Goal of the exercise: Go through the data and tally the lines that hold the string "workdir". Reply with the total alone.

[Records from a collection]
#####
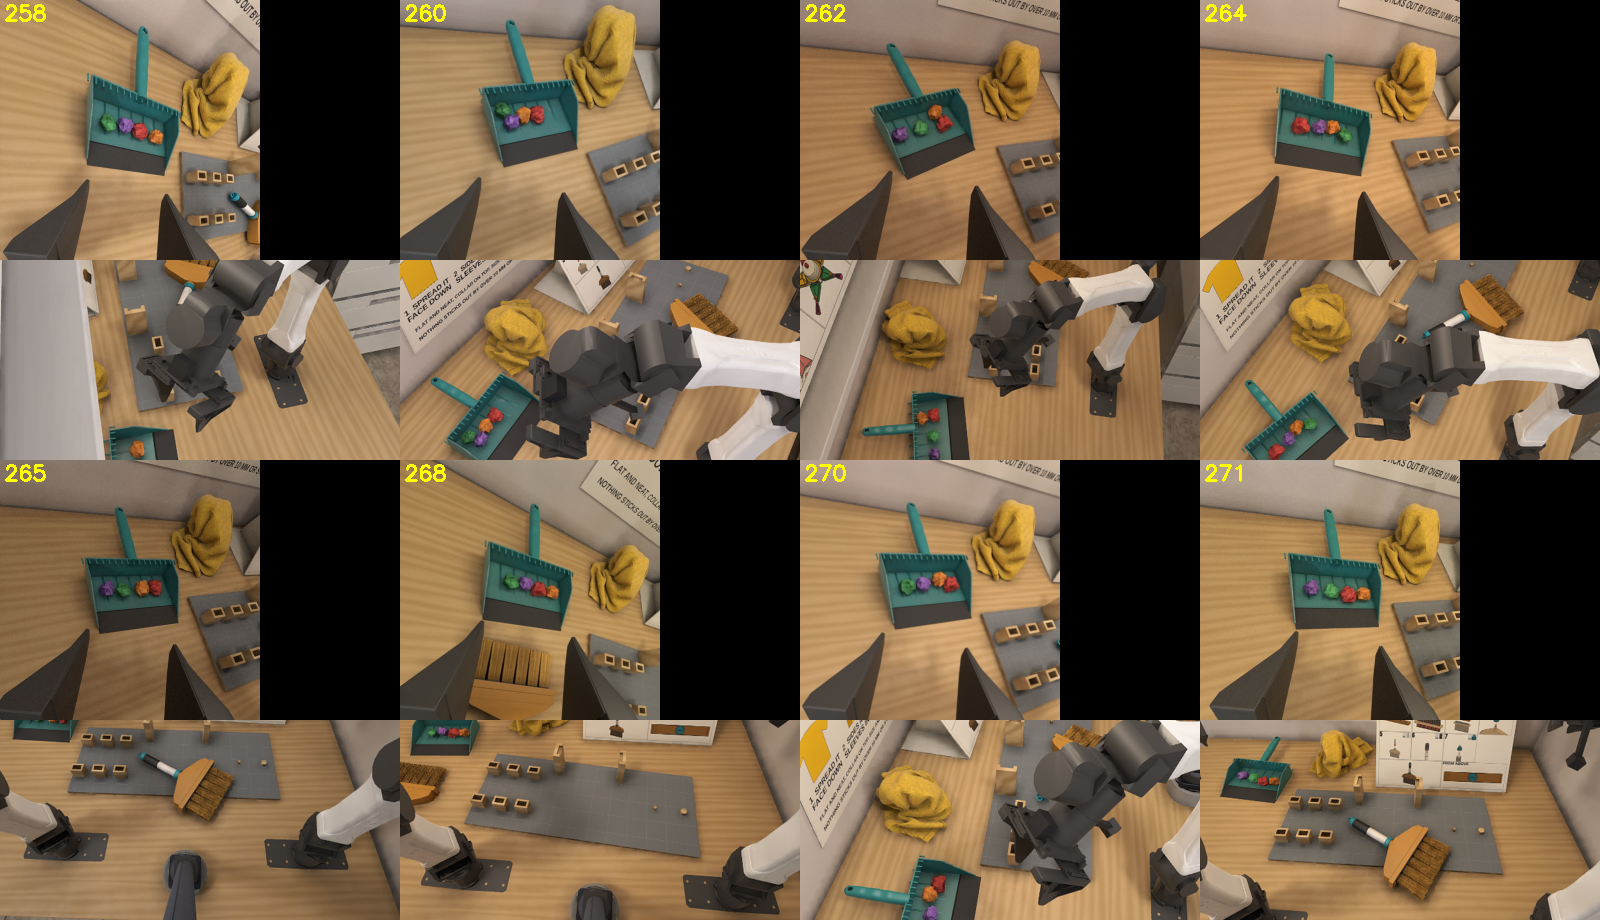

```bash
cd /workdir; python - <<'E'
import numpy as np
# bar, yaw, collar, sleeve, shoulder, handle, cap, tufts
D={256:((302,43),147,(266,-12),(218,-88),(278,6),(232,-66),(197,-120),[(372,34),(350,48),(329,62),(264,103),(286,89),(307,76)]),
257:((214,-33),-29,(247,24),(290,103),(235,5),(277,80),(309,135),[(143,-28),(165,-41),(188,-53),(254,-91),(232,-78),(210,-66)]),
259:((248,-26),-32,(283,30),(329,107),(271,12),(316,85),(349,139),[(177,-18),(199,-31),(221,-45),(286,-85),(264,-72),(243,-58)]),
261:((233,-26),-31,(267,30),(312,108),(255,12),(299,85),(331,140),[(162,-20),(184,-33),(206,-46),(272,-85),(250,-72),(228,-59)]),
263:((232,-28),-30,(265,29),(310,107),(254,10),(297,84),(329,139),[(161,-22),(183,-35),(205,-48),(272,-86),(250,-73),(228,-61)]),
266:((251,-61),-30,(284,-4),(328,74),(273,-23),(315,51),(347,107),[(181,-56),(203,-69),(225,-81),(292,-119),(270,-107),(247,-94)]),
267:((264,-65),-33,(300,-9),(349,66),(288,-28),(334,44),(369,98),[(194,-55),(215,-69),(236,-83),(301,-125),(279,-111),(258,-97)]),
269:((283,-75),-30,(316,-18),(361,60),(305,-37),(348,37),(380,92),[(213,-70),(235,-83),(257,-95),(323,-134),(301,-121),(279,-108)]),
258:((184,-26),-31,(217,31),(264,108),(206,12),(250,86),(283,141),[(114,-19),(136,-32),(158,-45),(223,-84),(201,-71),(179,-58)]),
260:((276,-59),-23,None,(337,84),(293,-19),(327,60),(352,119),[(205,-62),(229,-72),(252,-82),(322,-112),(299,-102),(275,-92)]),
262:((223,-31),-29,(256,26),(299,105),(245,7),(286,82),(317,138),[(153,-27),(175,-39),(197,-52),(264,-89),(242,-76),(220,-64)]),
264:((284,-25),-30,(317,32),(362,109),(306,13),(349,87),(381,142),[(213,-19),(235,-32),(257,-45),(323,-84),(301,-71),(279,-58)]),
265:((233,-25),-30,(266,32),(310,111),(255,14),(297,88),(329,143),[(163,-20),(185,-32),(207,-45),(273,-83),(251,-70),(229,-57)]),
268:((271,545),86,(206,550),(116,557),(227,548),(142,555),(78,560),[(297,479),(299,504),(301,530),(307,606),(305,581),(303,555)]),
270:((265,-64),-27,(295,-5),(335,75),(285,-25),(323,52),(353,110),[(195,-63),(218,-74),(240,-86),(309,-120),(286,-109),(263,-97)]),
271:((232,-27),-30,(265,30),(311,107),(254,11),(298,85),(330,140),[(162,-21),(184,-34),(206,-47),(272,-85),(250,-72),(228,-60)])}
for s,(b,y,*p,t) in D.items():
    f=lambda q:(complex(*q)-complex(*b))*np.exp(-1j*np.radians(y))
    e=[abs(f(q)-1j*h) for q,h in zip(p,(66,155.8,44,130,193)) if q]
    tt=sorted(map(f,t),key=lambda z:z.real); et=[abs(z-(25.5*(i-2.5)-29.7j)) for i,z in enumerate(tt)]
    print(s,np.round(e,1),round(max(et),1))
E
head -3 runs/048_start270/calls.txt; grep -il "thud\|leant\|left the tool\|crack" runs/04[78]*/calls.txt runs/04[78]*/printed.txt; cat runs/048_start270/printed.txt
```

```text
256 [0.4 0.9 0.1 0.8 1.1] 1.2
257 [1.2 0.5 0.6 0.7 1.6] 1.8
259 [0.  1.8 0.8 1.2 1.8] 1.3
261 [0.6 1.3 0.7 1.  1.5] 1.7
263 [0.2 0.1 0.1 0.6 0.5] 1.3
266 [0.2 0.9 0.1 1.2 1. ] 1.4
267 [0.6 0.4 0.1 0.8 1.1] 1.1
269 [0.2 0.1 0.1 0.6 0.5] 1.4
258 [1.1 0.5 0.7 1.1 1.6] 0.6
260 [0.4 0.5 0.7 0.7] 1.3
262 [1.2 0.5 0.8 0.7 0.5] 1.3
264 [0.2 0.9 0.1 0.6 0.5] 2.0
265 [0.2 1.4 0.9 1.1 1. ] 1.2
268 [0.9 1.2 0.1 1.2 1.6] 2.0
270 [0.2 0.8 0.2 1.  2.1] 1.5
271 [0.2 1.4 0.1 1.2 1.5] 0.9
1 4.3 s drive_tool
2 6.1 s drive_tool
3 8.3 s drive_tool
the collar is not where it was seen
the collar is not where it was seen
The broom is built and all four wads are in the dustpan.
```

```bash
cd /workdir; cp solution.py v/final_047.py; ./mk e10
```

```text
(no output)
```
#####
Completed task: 2